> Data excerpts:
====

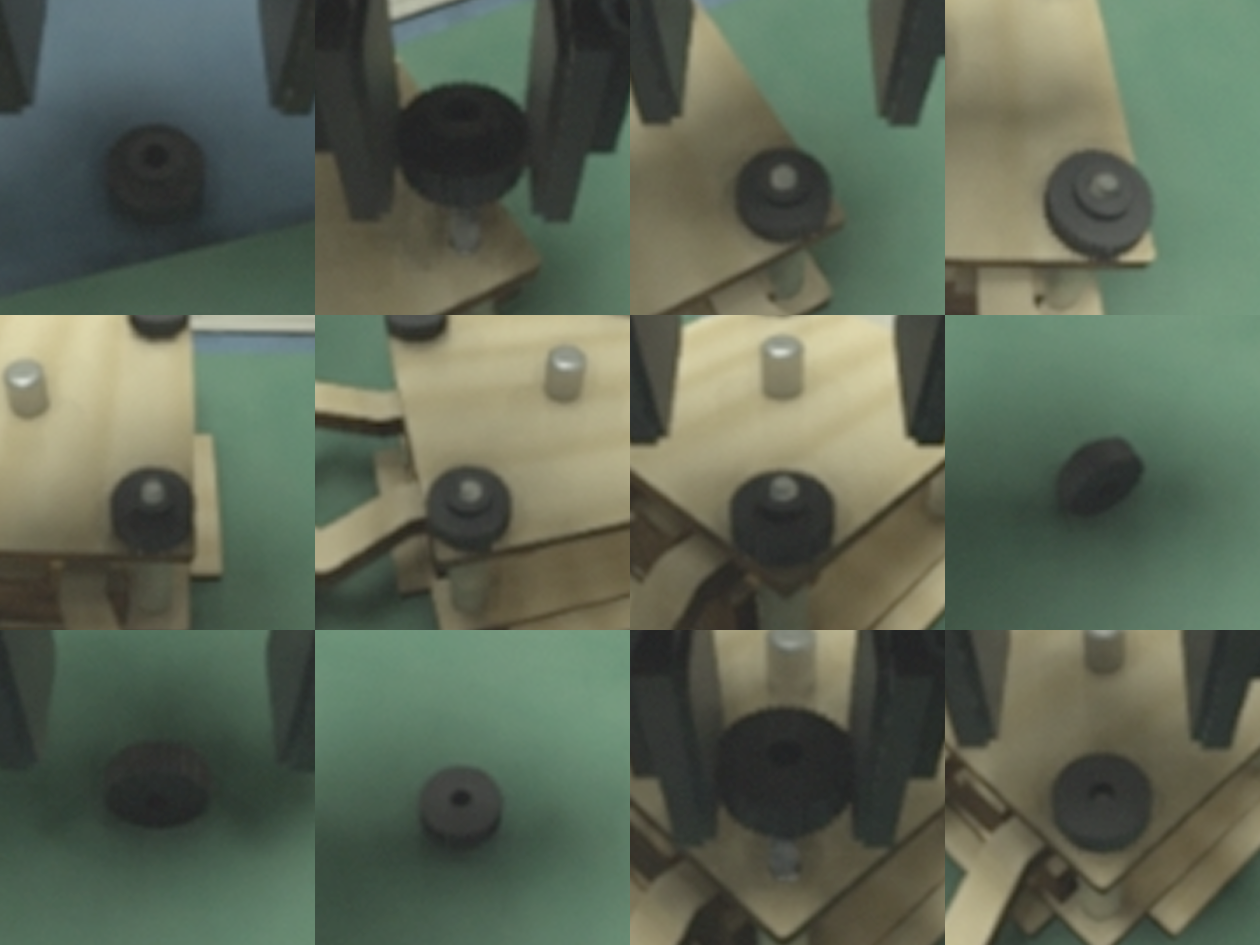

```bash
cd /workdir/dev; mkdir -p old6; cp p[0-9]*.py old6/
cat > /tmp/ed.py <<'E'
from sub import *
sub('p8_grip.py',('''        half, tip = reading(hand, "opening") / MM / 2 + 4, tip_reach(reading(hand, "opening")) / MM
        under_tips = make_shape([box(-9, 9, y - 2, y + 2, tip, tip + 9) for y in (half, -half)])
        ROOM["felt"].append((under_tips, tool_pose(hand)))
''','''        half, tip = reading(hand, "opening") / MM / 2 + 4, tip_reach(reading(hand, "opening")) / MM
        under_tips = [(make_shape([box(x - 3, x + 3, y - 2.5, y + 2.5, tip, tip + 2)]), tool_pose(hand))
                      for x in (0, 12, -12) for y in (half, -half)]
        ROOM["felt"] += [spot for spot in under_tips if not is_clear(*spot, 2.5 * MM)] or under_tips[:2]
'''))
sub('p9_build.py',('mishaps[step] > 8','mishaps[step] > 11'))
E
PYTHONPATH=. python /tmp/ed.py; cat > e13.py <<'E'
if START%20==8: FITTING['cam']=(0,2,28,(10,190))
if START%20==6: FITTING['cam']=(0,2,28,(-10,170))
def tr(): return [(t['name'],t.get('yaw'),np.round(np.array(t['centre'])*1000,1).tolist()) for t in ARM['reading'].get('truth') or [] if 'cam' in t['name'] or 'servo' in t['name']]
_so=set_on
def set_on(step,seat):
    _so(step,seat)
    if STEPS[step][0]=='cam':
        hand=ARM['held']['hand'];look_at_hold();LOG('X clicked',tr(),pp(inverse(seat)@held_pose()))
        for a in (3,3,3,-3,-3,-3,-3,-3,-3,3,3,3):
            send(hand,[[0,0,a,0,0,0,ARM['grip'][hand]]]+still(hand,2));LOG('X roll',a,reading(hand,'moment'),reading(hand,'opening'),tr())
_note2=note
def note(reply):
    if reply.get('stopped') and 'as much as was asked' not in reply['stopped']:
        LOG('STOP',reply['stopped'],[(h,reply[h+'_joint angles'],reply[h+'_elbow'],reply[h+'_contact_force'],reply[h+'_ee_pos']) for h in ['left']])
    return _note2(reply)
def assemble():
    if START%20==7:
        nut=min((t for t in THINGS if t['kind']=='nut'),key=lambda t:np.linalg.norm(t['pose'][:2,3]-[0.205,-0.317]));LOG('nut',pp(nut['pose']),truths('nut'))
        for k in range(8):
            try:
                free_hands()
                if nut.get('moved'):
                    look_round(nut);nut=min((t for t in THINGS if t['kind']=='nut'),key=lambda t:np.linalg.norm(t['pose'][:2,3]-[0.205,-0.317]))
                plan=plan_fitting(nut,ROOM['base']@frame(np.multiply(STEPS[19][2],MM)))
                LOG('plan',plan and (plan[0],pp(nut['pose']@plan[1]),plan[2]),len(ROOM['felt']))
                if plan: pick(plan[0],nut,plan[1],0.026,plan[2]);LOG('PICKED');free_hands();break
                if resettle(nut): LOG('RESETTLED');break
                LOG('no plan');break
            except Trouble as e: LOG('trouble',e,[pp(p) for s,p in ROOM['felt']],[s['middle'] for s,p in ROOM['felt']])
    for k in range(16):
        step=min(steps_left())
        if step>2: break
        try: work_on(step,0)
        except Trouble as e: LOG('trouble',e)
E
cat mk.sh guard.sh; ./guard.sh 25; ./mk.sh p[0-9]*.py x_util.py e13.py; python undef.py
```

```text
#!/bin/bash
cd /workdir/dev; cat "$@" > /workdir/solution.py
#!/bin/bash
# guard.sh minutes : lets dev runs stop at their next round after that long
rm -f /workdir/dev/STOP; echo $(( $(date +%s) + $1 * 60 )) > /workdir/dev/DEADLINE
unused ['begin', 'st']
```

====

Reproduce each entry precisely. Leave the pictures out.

```bash
cd /workdir/dev; mkdir -p old6; cp p[0-9]*.py old6/
cat > /tmp/ed.py <<'E'
from sub import *
sub('p8_grip.py',('''        half, tip = reading(hand, "opening") / MM / 2 + 4, tip_reach(reading(hand, "opening")) / MM
        under_tips = make_shape([box(-9, 9, y - 2, y + 2, tip, tip + 9) for y in (half, -half)])
        ROOM["felt"].append((under_tips, tool_pose(hand)))
''','''        half, tip = reading(hand, "opening") / MM / 2 + 4, tip_reach(reading(hand, "opening")) / MM
        under_tips = [(make_shape([box(x - 3, x + 3, y - 2.5, y + 2.5, tip, tip + 2)]), tool_pose(hand))
                      for x in (0, 12, -12) for y in (half, -half)]
        ROOM["felt"] += [spot for spot in under_tips if not is_clear(*spot, 2.5 * MM)] or under_tips[:2]
'''))
sub('p9_build.py',('mishaps[step] > 8','mishaps[step] > 11'))
E
PYTHONPATH=. python /tmp/ed.py; cat > e13.py <<'E'
if START%20==8: FITTING['cam']=(0,2,28,(10,190))
if START%20==6: FITTING['cam']=(0,2,28,(-10,170))
def tr(): return [(t['name'],t.get('yaw'),np.round(np.array(t['centre'])*1000,1).tolist()) for t in ARM['reading'].get('truth') or [] if 'cam' in t['name'] or 'servo' in t['name']]
_so=set_on
def set_on(step,seat):
    _so(step,seat)
    if STEPS[step][0]=='cam':
        hand=ARM['held']['hand'];look_at_hold();LOG('X clicked',tr(),pp(inverse(seat)@held_pose()))
        for a in (3,3,3,-3,-3,-3,-3,-3,-3,3,3,3):
            send(hand,[[0,0,a,0,0,0,ARM['grip'][hand]]]+still(hand,2));LOG('X roll',a,reading(hand,'moment'),reading(hand,'opening'),tr())
_note2=note
def note(reply):
    if reply.get('stopped') and 'as much as was asked' not in reply['stopped']:
        LOG('STOP',reply['stopped'],[(h,reply[h+'_joint angles'],reply[h+'_elbow'],reply[h+'_contact_force'],reply[h+'_ee_pos']) for h in ['left']])
    return _note2(reply)
def assemble():
    if START%20==7:
        nut=min((t for t in THINGS if t['kind']=='nut'),key=lambda t:np.linalg.norm(t['pose'][:2,3]-[0.205,-0.317]));LOG('nut',pp(nut['pose']),truths('nut'))
        for k in range(8):
            try:
                free_hands()
                if nut.get('moved'):
                    look_round(nut);nut=min((t for t in THINGS if t['kind']=='nut'),key=lambda t:np.linalg.norm(t['pose'][:2,3]-[0.205,-0.317]))
                plan=plan_fitting(nut,ROOM['base']@frame(np.multiply(STEPS[19][2],MM)))
                LOG('plan',plan and (plan[0],pp(nut['pose']@plan[1]),plan[2]),len(ROOM['felt']))
                if plan: pick(plan[0],nut,plan[1],0.026,plan[2]);LOG('PICKED');free_hands();break
                if resettle(nut): LOG('RESETTLED');break
                LOG('no plan');break
            except Trouble as e: LOG('trouble',e,[pp(p) for s,p in ROOM['felt']],[s['middle'] for s,p in ROOM['felt']])
    for k in range(16):
        step=min(steps_left())
        if step>2: break
        try: work_on(step,0)
        except Trouble as e: LOG('trouble',e)
E
cat mk.sh guard.sh; ./guard.sh 25; ./mk.sh p[0-9]*.py x_util.py e13.py; python undef.py
```

```text
#!/bin/bash
cd /workdir/dev; cat "$@" > /workdir/solution.py
#!/bin/bash
# guard.sh minutes : lets dev runs stop at their next round after that long
rm -f /workdir/dev/STOP; echo $(( $(date +%s) + $1 * 60 )) > /workdir/dev/DEADLINE
unused ['begin', 'st']
```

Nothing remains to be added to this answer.